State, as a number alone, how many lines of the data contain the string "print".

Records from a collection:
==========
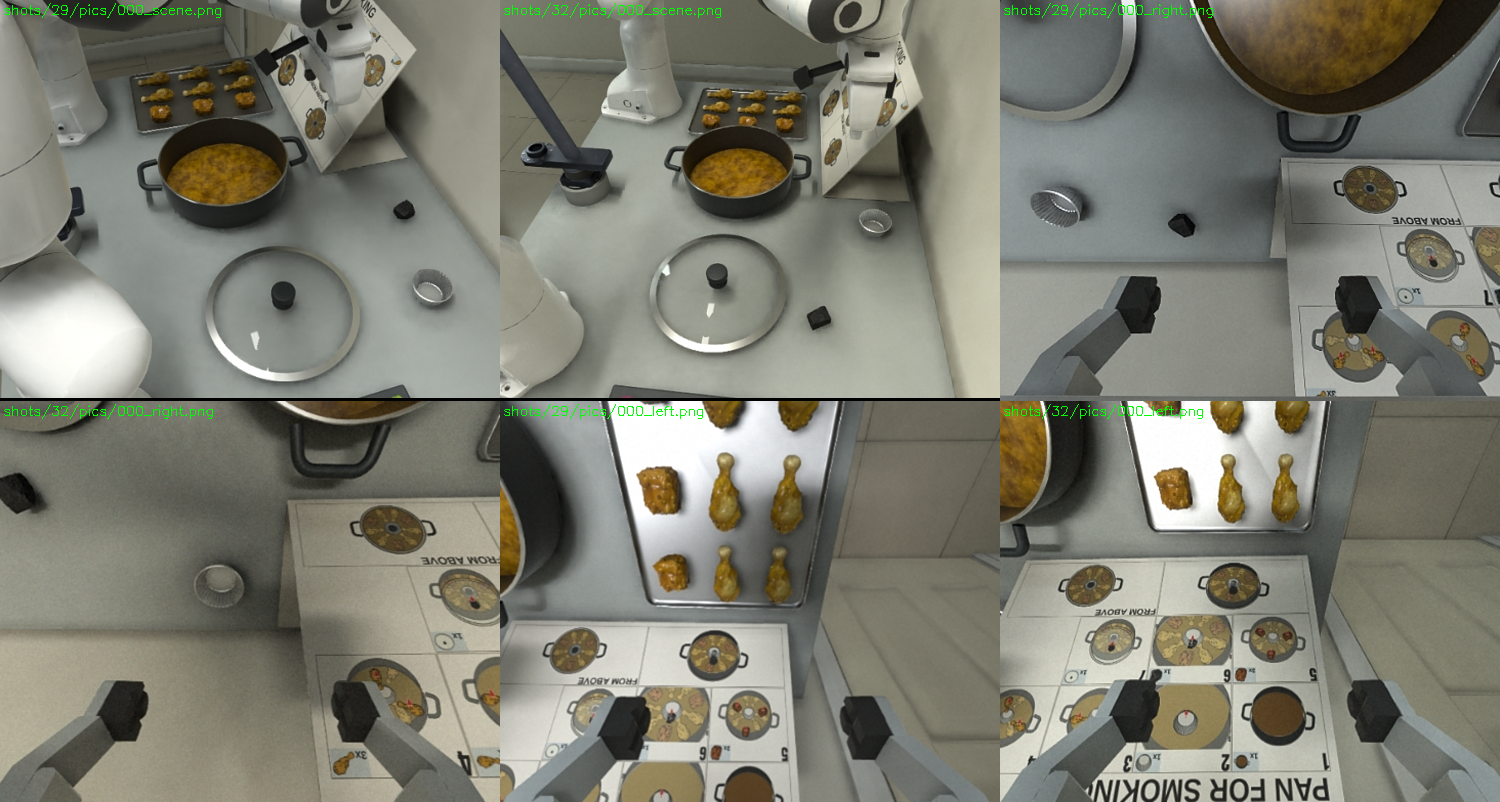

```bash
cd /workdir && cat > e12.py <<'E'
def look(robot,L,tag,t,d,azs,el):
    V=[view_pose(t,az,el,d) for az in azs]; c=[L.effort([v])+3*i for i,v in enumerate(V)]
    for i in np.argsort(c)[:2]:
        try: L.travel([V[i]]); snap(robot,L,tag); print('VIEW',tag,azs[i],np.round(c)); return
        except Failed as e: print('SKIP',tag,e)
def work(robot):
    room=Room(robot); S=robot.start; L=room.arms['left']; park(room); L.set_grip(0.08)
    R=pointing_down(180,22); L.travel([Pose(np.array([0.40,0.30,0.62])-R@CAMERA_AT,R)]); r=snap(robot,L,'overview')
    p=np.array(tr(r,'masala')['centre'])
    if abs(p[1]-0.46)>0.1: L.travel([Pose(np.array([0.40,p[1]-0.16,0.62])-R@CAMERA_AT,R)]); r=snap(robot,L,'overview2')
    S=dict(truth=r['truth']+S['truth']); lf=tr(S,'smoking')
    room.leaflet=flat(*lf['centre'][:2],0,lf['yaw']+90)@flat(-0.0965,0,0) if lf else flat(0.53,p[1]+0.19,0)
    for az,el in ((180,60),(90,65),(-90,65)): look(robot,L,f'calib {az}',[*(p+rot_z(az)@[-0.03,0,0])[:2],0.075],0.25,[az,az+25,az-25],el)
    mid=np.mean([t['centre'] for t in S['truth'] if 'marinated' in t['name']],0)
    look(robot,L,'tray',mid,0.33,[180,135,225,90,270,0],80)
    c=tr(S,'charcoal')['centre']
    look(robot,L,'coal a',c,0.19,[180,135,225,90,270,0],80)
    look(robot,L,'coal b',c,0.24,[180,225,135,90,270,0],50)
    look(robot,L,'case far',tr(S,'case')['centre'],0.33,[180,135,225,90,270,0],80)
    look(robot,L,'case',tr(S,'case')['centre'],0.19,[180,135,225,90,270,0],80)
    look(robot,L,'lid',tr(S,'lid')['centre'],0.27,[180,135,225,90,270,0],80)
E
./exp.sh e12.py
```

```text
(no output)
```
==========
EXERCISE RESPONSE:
2